Оглушительный взрыв потряс изнанку мирного Гинторпа – уже позднее Веттели узнал, что даже с той стороны в школе зазвенели стёкла и на кухне скис целый бидон молока. Огромное дерево полыхнуло свечой и тут же перестало существовать, на его месте осталась лишь воронка с отвалом, шириной ярда в три-четыре на глаз. (Оценить её глубину он не мог, но судя по высоте отвала, была она немалой).

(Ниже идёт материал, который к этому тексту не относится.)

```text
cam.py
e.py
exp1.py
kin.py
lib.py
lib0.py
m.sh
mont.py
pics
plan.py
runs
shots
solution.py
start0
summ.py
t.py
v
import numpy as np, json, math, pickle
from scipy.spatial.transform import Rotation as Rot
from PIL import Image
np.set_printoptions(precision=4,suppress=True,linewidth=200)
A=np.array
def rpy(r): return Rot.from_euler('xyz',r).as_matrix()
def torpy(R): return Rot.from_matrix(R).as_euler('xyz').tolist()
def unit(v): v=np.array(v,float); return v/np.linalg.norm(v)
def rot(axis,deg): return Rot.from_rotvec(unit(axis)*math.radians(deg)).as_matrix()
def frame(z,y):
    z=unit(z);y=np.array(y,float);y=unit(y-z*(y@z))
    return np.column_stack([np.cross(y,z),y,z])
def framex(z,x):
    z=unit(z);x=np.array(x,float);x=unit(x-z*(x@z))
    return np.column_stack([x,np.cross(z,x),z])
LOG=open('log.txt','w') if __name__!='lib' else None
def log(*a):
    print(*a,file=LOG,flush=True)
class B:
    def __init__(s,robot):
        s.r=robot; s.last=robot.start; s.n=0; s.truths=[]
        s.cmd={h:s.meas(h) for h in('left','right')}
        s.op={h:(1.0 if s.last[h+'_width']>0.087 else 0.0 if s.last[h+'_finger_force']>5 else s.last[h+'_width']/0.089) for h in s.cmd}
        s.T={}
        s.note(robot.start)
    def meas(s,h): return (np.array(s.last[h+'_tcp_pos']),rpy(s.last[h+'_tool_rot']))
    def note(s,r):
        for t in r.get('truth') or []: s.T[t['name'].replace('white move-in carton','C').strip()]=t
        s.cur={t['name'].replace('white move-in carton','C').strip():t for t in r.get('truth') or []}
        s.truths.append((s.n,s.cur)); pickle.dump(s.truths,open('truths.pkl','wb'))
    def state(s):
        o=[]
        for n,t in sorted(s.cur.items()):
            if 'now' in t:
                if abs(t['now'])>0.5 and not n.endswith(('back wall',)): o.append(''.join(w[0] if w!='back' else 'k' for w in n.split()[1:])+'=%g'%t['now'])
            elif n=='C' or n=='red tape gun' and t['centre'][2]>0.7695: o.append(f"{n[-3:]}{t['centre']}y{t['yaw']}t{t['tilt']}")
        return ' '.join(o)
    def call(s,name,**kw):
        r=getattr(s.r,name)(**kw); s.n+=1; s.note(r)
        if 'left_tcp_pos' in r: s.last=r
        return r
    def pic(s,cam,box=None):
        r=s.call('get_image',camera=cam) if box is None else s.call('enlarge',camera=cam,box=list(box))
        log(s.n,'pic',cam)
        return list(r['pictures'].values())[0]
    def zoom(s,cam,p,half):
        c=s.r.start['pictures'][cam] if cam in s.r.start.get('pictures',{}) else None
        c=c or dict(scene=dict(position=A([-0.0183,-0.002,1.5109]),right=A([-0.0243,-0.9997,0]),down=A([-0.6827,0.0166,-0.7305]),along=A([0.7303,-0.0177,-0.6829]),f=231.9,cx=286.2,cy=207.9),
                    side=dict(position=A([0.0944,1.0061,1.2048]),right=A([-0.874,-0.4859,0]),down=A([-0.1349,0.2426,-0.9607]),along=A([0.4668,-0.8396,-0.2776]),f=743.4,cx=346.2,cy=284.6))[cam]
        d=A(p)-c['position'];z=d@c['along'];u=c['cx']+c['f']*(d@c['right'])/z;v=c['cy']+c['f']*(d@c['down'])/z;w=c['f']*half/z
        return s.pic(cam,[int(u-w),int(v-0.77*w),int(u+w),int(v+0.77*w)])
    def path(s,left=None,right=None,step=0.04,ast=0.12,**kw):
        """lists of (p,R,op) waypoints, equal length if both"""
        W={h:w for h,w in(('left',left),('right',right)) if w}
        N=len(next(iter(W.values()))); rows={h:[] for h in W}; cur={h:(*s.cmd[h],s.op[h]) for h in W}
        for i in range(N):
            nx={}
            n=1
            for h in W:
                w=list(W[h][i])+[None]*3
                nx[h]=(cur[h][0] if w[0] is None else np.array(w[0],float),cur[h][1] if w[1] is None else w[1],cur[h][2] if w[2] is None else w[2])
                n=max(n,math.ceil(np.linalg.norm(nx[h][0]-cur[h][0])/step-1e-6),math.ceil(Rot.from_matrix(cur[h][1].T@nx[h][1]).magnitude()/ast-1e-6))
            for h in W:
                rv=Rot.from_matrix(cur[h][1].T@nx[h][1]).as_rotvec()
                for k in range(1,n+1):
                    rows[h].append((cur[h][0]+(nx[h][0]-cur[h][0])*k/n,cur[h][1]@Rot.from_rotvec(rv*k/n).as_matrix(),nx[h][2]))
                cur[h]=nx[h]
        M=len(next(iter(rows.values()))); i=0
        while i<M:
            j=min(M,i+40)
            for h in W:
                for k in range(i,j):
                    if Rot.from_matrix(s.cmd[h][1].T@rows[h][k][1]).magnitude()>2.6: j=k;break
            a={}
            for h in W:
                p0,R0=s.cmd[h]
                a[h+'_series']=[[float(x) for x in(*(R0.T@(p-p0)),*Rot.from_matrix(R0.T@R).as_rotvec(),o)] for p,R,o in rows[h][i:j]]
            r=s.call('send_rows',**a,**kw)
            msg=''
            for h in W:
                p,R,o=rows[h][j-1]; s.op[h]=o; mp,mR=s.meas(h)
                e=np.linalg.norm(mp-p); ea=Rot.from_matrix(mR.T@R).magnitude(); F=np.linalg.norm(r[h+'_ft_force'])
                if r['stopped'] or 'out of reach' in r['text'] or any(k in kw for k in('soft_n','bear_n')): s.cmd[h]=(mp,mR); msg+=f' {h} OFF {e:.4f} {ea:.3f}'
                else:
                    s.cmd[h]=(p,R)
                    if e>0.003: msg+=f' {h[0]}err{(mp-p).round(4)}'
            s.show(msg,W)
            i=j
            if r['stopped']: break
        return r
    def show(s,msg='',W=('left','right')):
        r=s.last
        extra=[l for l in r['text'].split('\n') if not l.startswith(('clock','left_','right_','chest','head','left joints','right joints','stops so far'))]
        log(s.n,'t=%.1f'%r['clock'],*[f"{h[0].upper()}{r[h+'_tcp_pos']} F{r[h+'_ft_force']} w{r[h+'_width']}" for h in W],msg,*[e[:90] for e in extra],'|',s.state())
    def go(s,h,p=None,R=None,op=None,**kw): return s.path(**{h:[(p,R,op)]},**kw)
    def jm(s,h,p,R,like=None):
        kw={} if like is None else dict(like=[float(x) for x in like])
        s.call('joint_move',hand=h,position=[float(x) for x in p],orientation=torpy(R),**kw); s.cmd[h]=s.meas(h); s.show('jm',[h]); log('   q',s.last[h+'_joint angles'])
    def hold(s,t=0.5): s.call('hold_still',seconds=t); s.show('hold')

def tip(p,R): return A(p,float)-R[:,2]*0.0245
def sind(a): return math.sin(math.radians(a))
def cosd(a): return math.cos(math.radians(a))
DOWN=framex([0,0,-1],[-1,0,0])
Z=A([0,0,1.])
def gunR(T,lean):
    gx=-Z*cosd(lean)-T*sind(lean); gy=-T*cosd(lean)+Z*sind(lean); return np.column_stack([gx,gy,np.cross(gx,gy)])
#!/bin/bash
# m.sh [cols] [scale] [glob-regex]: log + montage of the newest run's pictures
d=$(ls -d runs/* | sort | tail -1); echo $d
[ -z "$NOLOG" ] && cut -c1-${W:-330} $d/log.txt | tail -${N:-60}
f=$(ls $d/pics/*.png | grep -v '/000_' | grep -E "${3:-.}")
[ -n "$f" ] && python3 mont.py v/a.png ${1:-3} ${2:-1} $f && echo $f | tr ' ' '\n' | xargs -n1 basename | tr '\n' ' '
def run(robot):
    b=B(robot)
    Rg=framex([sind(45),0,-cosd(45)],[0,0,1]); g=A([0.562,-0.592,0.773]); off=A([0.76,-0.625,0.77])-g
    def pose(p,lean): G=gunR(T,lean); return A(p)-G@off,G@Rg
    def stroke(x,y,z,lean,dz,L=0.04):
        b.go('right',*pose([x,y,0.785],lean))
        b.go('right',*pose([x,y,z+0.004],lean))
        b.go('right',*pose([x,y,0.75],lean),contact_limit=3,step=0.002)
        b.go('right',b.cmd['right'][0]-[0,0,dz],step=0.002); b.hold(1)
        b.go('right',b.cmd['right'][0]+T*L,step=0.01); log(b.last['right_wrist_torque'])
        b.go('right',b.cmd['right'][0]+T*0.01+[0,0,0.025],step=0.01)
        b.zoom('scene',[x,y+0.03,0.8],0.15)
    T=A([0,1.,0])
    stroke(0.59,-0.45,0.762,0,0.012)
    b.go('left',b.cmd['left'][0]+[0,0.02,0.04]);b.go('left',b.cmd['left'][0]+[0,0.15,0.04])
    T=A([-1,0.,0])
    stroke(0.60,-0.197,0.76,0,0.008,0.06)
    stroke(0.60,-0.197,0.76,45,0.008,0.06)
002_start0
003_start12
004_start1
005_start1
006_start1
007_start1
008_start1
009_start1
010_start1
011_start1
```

С холмов донеслась отнюдь не благородная брань, не стоило бы детям такое слушать, а гордым сидам – произносить. От старшего народа Веттели столь разнузданного поведения не ждал, поэтому удивился. Хотя, зная Гвиневру, мог бы и не обольщаться по поводу других фейри – с какой стати им быть воспитаннее маленькой лесной феи, служащей образцом невинности в человеческом фольклоре?
Зато с тактической точки зрения его удивление оказалось полезным – удачно скрыло замешательство по поводу собственного неожиданного могущества. Дальше нужно было лишь правильно развить ситуацию, а это капитан Веттели всегда умел.
– Видели? – безмолвно проорал он, стараясь перекрыть чужие мысли. – Дайте нам уйти, или следующий шар разнесёт ваш холм изнутри! – да, так уж полезно устроены магические шары, что взрываются исключительно при попадании в намеченную цель, а случившиеся на пути препятствия просто проходят насквозь, из какого бы вещества те ни состояли (специальная магическая броня, понятно, не в счёт).
Должно быть, в холмах совещались – молчание затянулось минут на десять, под конец Веттели поймал себя на том, что на нервной почве насвистывает себе под нос мелодию весьма фривольной песенки «У рыжей красотки из Банбы», популярной в солдатских кругах. Оставалось только надеяться, что малолетние воспитанники Гринторпа ещё не настолько испорчены, чтобы узнать её мотив.
Наконец от холмов пришёл ответ.
– Убирайтесь прочь, проклятые твари, мы не станем вам мешать.